The site is “chill,” he told me

Zeke does not have any active social-media accounts with his full name attached to them, but he is in many Discord servers pertaining to his interests, including art, writing, and science. He spends a lot of time there sharing interesting or funny photos of animals, and he met his longtime boyfriend while Discord-chatting under a pseudonym that is a play on Kermit the Frog. The servers that he likes best have 100 to 200 users, so the conversation is always lively, but it doesn’t get out of control or competitive. Sometimes people anonymously say disgusting things-the worst things he has ever read! (That well-established tendency has contributed to the collapse of anonymous social platforms in the past.) But mostly they just drop cool pictures and funny memes, https://kissbrides.com/fi/kuuma-arabi-naiset/ and discuss or riff on them. “There’s an understanding that, like, you’re not going to kick each other, you’re not going to judge each other,” he said. “You’re not here to represent your identity; you’re just here to chill.”

The surprising recent popularity of Discord suggests a nostalgia among members of Gen Z for IRC and forum cultures that existed mostly before they were born. The return to Tumblr reflects a longing for the more recent past-just before the age of the influencer. “I’ve been on Tumblr for about 11 years because I was 11 when I got it,” Maya, an aspiring artist and photographer, told me. She asked to go by her first name only, as she does on Instagram. On Tumblr, where she feels most comfortable, she goes by the username coldstonedreamery-a reference to an episode of This American Life that she heard long ago in her mom’s car. She remains anonymous partly for artistic reasons: Being an enigma is good for world building and creating a mystique around her work, she said. She wants to be known for her point of view, not for her face or even her personality. “I mean, there are embarrassing YouTube videos of me playing guitar when I was 12 under my real name,” she added.

He also observed that anonymous accounts, by foreclosing on the possibility of becoming a personal brand, come off to some viewers as more “authentic,” or as “a new source of genuineness” online because they aren’t selling anything or trying to become stars

Being an enigma can produce strange results: Teenage girls on Instagram sometimes borrow selfies of Maya that don’t have her face in them and present them as their own. “I probably get 20 anonymous messages and questions a day, and I feel fine answering them and exposing all these intimate details of my life,” she said. “The people asking the questions probably don’t know what I look like, probably don’t know where I am or how old I am. I feel safer. There’s like a cloak over me.”

Even on Instagram, classic influencer culture is falling out of style. Among the well-known, generally beautiful faces who go by their real names, there are now thousands of niche meme accounts run by anonymous proprietors. Members of this latter group sometimes reveal their true identities when it becomes financially appealing to do so-if they’re offered a book deal, for example, they have to reveal themselves to someone. If they land a profile in The New York Times’ Style section, then everyone is in on the secret. But many more of them just post away from behind a curtain. (The more niche the content gets, the less likely it is that financial incentives will be in play, and the more likely the anonymity will last.)

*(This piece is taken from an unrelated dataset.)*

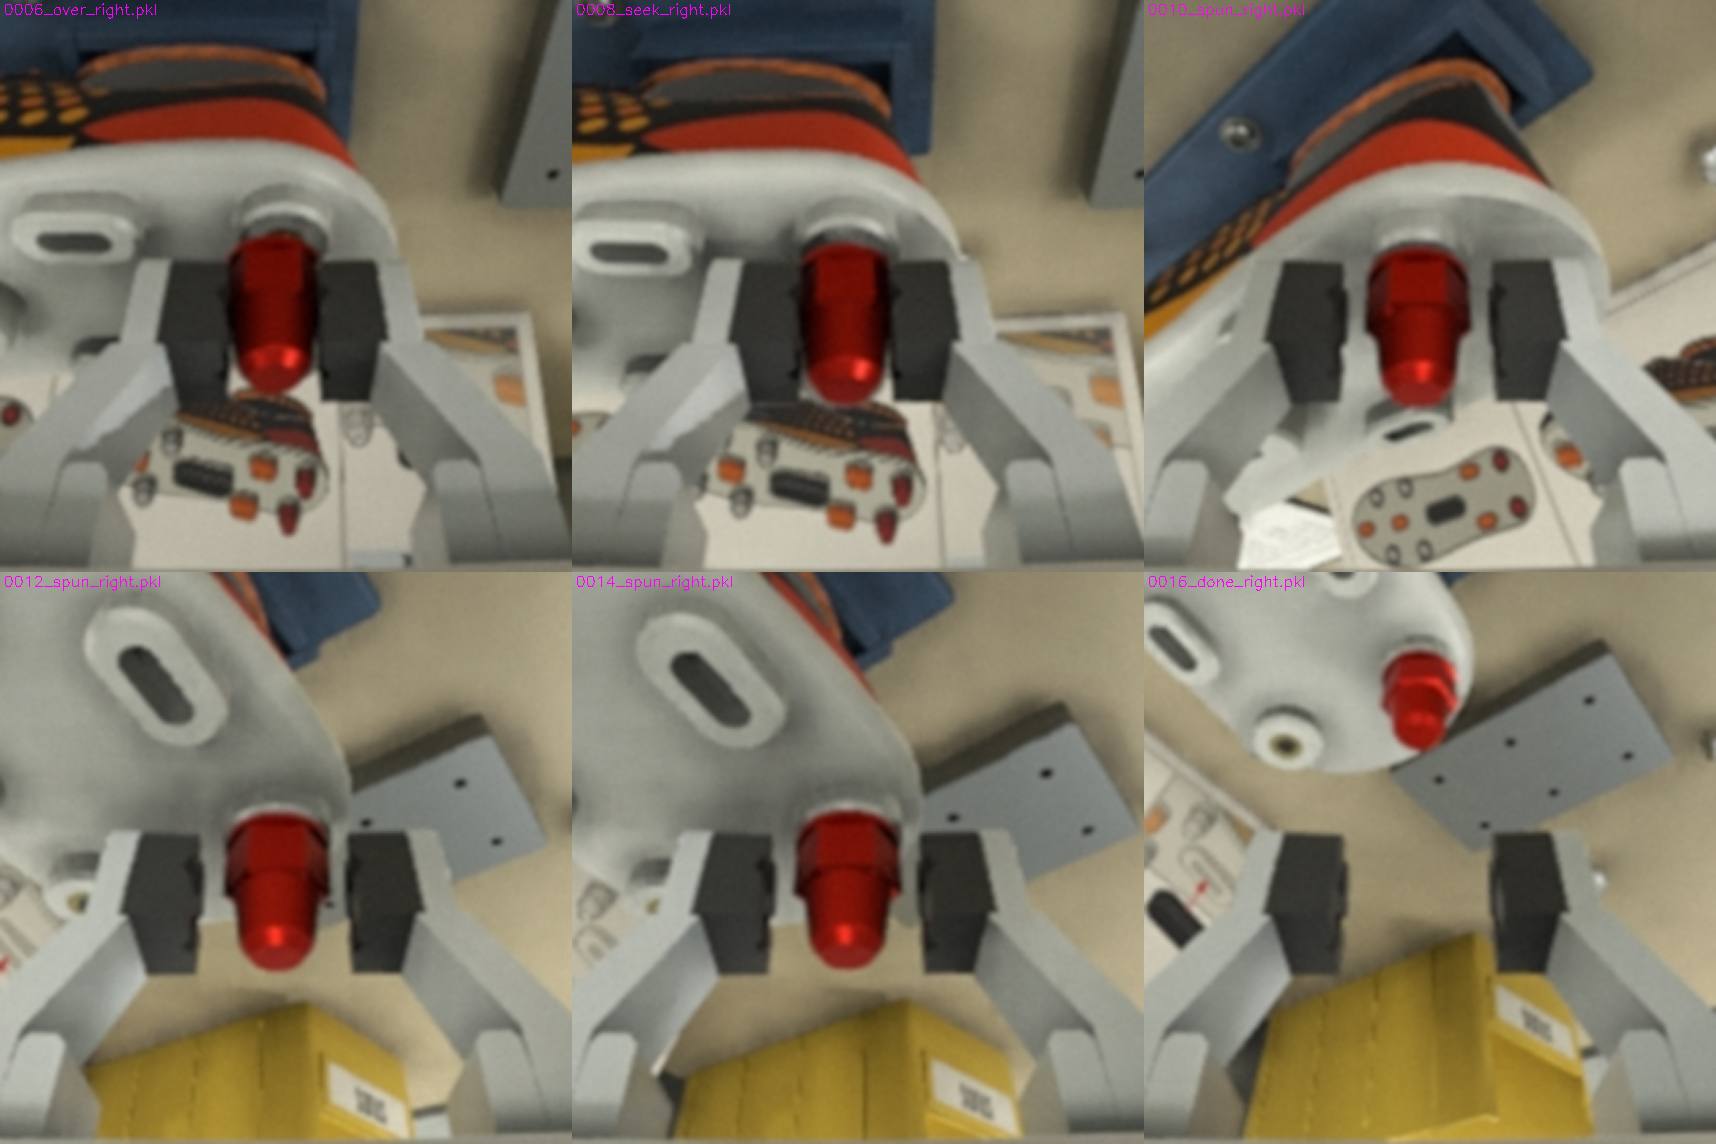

Most of the time, though, Maya sees her anonymity as being cozy

The 24-year-old meme-maker behind an Instagram account called makes pop-culture-inflected collages overlaid with parodies of online political discourse. (His profile picture is of the meme-literate musician Phoebe Bridgers.) He asked to remain anonymous for this story because he doesn’t want to limit future job opportunities and because being anonymous is part of his whole deal. The people who come across his feed can appreciate his work for its own sake, he told me, and they don’t care who he is. The internet’s prizing of authenticity has gone through the looking glass.